While recent work has benchmarked large language models on Swiss legal translation (Niklaus et al., 2025) and academic legal reasoning from university exams (Fan et al., 2025), no existing benchmark evaluates frontier model performance on applied Swiss regulatory compliance tasks. I introduce Swiss-Bench SBP-002, a trilingual benchmark of 395 expert-crafted items spanning three Swiss regulatory domains (FINMA, Legal-CH, EFK), seven task types, and three languages (German, French, Italian), and evaluate ten frontier models from March 2026 using a structured three-dimension scoring framework assessed via a blind three-judge LLM panel (GPT-4o, Claude Sonnet 4, Qwen3-235B) with majority-vote aggregation and weighted kappa = 0.605, with reference answers validated by an independent human legal expert on a 100-item subset (73% rated Correct, 0% Incorrect, perfect Legal Accuracy). Results reveal three descriptive performance clusters: Tier A (35-38% correct), Tier B (26-29%), and Tier C (13-21%). The benchmark proves difficult: even the top-ranked model (Qwen 3.5 Plus) achieves only 38.2% correct, with 47.3% incorrect and 14.4% partially correct. Task type difficulty varies widely: legal translation and case analysis yield 69-72% correct rates, while regulatory Q&A, hallucination detection, and gap analysis remain below 9%. Within this roster (seven open-weight, three closed-source), an open-weight model leads the ranking, and several open-weight models match or outperform their closed-source counterparts. These findings provide an initial empirical reference point for assessing frontier model capability on Swiss regulatory tasks under zero-retrieval conditions.
Paper Structure (39 sections, 1 equation, 5 figures, 7 tables)
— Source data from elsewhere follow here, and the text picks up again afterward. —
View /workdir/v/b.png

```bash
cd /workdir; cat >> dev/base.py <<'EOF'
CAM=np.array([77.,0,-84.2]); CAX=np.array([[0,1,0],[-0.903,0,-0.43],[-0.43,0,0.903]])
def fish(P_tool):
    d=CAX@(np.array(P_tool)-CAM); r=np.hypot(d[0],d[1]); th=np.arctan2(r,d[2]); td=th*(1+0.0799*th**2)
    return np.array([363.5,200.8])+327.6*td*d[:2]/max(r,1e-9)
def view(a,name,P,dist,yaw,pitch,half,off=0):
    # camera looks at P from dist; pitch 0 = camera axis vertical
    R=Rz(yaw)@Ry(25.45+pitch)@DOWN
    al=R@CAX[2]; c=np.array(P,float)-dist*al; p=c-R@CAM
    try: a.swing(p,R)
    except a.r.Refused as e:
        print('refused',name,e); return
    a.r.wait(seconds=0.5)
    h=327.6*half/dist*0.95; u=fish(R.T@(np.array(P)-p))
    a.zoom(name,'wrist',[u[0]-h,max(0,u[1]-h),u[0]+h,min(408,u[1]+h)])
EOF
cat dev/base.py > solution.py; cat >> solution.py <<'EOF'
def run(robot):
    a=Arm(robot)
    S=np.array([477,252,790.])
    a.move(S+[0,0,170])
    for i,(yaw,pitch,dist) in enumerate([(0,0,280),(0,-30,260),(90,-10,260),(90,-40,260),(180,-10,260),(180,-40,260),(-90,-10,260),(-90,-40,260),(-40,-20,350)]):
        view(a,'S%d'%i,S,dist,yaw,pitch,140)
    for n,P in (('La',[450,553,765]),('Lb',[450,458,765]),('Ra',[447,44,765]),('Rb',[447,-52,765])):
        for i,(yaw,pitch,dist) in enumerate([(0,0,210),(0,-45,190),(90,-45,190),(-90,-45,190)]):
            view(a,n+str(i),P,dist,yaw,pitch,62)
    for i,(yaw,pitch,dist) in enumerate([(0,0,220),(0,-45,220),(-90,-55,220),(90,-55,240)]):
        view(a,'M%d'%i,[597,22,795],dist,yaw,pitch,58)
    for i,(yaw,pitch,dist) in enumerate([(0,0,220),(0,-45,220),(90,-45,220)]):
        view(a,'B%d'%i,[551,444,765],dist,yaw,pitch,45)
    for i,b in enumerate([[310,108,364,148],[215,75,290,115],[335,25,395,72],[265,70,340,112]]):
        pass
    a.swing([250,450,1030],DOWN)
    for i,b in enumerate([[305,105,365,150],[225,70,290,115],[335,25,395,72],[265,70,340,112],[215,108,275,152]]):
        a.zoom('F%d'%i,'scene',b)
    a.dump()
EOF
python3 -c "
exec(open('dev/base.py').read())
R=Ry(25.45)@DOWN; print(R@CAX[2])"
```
This paper contains 39 sections, 1 equation, 5 figures, 7 tables.

Figures (5)

  • Figure 1: Inter-rater reliability improvement from grade-mode to structured scoring. Dashed lines indicate Landis & Koch interpretation thresholds. Structured scoring moves the panel average from moderate ($\kappa = 0.512$) to substantial ($\kappa = 0.605$) agreement.
  • Figure 2: Overall model ranking by correct rate on 395 items. Colors indicate tier: dark (A), medium (B), light (C).
  • Figure 3: Correct rate by regulatory domain. Legal-CH is much easier than FINMA and EFK (Reg. QA) across all models. Note: EFK results are confounded with the Regulatory Q&A task type (all 48 EFK items belong to this single task type).
  • Figure 4: Heatmap of correct rate (%) by model and task type. Case analysis and legal translation are easiest; regulatory Q&A and gap analysis are hardest.
  • Figure 5: Correct rate by language (descriptive only). Italian items yield higher C% across all models, but this is heavily confounded by compositional bias: 30.9% of Italian items are case analysis or legal translation vs. 6.7% for German. See Section \ref{['sec:discussion']} and Table \ref{['tab:crosstab']}.